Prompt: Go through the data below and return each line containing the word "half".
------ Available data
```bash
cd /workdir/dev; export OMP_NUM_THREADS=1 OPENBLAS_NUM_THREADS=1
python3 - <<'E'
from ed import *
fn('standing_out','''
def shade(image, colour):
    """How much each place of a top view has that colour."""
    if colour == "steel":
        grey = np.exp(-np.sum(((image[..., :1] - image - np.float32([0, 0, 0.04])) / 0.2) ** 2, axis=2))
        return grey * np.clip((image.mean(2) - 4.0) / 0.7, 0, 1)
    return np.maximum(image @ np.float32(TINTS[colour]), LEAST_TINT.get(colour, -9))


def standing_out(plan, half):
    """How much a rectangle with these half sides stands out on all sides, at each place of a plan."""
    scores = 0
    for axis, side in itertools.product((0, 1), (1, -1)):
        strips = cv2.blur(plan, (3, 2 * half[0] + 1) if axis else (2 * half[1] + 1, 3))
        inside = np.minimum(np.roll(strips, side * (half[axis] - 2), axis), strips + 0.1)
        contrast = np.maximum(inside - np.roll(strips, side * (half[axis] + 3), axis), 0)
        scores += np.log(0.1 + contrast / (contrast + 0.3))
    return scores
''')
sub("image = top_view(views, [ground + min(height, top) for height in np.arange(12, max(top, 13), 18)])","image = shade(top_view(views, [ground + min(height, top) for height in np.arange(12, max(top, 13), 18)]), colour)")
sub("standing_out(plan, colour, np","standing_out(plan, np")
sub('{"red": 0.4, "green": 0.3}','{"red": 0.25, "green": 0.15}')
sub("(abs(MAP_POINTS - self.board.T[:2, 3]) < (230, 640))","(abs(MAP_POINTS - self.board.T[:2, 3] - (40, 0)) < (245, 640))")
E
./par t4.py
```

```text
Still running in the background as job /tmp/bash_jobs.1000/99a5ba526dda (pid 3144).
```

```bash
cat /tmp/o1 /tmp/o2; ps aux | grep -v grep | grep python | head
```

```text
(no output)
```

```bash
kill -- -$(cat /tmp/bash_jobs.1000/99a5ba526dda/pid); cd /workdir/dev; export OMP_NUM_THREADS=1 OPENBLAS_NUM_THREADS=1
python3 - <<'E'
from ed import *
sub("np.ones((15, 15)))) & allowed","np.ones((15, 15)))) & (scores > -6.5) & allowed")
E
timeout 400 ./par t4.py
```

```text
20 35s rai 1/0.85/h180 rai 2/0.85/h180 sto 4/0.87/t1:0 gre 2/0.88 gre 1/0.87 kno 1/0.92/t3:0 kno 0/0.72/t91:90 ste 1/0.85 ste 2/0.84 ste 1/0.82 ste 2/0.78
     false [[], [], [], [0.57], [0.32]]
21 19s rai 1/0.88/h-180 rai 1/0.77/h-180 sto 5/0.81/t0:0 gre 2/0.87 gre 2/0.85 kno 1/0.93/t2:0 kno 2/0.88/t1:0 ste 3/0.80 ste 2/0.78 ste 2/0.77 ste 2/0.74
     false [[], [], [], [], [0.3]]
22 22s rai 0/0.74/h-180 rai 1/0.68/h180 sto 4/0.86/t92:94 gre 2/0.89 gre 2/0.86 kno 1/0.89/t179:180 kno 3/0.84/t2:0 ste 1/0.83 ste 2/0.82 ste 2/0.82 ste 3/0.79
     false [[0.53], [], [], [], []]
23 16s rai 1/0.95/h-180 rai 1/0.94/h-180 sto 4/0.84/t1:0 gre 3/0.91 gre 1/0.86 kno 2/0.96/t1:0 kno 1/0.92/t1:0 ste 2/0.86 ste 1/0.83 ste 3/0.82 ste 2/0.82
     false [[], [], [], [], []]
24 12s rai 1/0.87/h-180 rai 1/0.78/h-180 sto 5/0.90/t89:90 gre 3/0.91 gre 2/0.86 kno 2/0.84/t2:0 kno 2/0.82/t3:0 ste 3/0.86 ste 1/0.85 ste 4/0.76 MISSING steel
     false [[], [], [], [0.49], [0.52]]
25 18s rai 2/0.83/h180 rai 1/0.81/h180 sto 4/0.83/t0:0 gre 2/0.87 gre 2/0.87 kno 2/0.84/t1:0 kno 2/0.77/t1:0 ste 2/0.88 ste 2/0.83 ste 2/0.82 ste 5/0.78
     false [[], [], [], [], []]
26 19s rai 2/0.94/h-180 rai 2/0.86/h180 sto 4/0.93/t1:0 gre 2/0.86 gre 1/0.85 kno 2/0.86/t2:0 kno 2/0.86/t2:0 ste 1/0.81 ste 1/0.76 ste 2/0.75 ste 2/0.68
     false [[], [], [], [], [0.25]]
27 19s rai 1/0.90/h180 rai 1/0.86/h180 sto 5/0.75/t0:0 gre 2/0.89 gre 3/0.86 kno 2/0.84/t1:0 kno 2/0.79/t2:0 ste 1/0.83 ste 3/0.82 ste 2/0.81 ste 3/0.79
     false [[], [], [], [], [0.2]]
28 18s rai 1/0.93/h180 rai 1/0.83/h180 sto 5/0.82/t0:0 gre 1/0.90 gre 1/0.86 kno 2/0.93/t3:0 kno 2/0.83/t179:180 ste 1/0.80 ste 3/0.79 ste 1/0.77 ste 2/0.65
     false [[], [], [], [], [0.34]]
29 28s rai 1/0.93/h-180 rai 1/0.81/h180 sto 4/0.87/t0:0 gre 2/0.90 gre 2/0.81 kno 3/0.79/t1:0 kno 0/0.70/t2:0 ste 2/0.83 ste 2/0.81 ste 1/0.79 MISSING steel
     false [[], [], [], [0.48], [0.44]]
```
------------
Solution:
def standing_out(plan, half):
    """How much a rectangle with these half sides stands out on all sides, at each place of a plan."""
        strips = cv2.blur(plan, (3, 2 * half[0] + 1) if axis else (2 * half[1] + 1, 3))
        inside = np.minimum(np.roll(strips, side * (half[axis] - 2), axis), strips + 0.1)
        contrast = np.maximum(inside - np.roll(strips, side * (half[axis] + 3), axis), 0)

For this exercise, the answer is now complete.